デザイナー・垣田彩水さんにご紹介いただいたAdobe Photoshopの「被写体を選択」を活用した時短レタッチテクニックを紹介します。ここではオリジナルの写真から不要物を消去してから「被写体を選択」を使って補正を加えていきます。
[完成までのステップ]
この写真でもっともアピールしたいポイントは、マウスとそれを持つ手です。しかし周囲には不要なものが写り込んでいます。これらを「コンテンツに応じた塗りつぶし」を使って整理していきます。
「コンテンツに応じた塗りつぶし」を使うには、まず消したいものに選択範囲を設定します。まずはケーブルを消してみましょう。このとき、部分だけを正確に選択するよりも、なげなわツールなどを使って大きめに囲むような選択範囲を作るようにします。選択範囲が作成できたら、編集メニューから「コンテンツに応じた塗りつぶし」をクリックします。
続いて、ノートとペン、背景の額を消していきます。同様にそれぞれに選択範囲を作成し、「コンテンツに応じた塗りつぶし」を適用していきます。これで不要物が取り除かれました。
次にメインのマウスとそれを握る手が目立つように、背景とのコントラストをつけていきます。そのためには「マウスと手」または「背景」のいずれかに選択範囲を設定する必要があります。ここでは「被写体を選択」を使って、マウスと手の選択範囲を作ってみましょう。
「被写体を選択」を使うには、選択範囲メニューから「被写体を選択」を選びます。「被写体を選択」は「選択とマスク」からも実行することができます。
「被写体を選択」を行うと、写真の中のメインの被写体と思われるものに自動的に選択範囲が設定されます。
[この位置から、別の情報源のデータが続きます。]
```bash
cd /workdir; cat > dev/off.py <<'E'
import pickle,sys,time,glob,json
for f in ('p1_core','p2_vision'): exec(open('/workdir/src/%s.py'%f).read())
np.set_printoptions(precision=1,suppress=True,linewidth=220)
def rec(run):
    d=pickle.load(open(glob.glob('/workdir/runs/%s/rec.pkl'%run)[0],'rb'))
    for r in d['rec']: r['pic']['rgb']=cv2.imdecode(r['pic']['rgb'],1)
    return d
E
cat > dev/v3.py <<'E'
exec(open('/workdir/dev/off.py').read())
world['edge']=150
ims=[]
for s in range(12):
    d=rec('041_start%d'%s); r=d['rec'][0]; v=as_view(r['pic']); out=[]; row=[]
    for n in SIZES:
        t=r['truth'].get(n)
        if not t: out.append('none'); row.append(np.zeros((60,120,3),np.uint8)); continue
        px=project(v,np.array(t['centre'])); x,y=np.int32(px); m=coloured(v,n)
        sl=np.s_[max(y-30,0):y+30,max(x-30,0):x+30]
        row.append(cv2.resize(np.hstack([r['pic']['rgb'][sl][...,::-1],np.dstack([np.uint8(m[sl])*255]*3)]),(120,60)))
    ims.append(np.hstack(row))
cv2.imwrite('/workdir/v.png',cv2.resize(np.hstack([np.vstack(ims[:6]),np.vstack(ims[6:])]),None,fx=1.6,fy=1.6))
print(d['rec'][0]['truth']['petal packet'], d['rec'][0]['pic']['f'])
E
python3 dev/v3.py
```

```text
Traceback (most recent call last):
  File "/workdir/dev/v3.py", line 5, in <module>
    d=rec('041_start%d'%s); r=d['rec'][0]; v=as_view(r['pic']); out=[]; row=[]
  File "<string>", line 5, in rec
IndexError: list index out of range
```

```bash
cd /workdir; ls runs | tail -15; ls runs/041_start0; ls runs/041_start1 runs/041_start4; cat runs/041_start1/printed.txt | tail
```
ここでは希望通り、マウスと手の部分に選択範囲が作成されました。
今回は背景の色を調整したいので、❷で作成された選択範囲を反転します。選択範囲を反転するには「選択範囲」メニューから「選択範囲を反転」を選びます。
背景が選択された状態で「レイヤー」パネルにある「塗りつぶしまたは調整レイヤーを新規作成」ボタンを押し、「レベル補正」を追加します。
「レベル補正」の調整レイヤーを選択状態にすると、「属性」パネルが「レベル補正」に変わります。ここで背景を明るくして、メインの被写体と背景の明るさにコントラストをつけます。
最後に仕上がりのイメージになるように写真全体の色を整えていきます。ここでは「色相・彩度」と「グラデーションマップ」の調整レイヤーを追加しました。
最後に使用するドキュメントにあわせて必要な部分が強調されるようにトリミングをします。ツールを切り抜きツールに切り替え、切り抜きプリセットを「元の縦横比」にした状態でマウスと手が強調されるようにトリミングをします。
これで完成です。
「コンテンツに応じた塗りつぶし」によって周辺の不要なものが整理され、「被写体を選択」を使った背景のレタッチによってマウスと手が引き立つ写真になりました。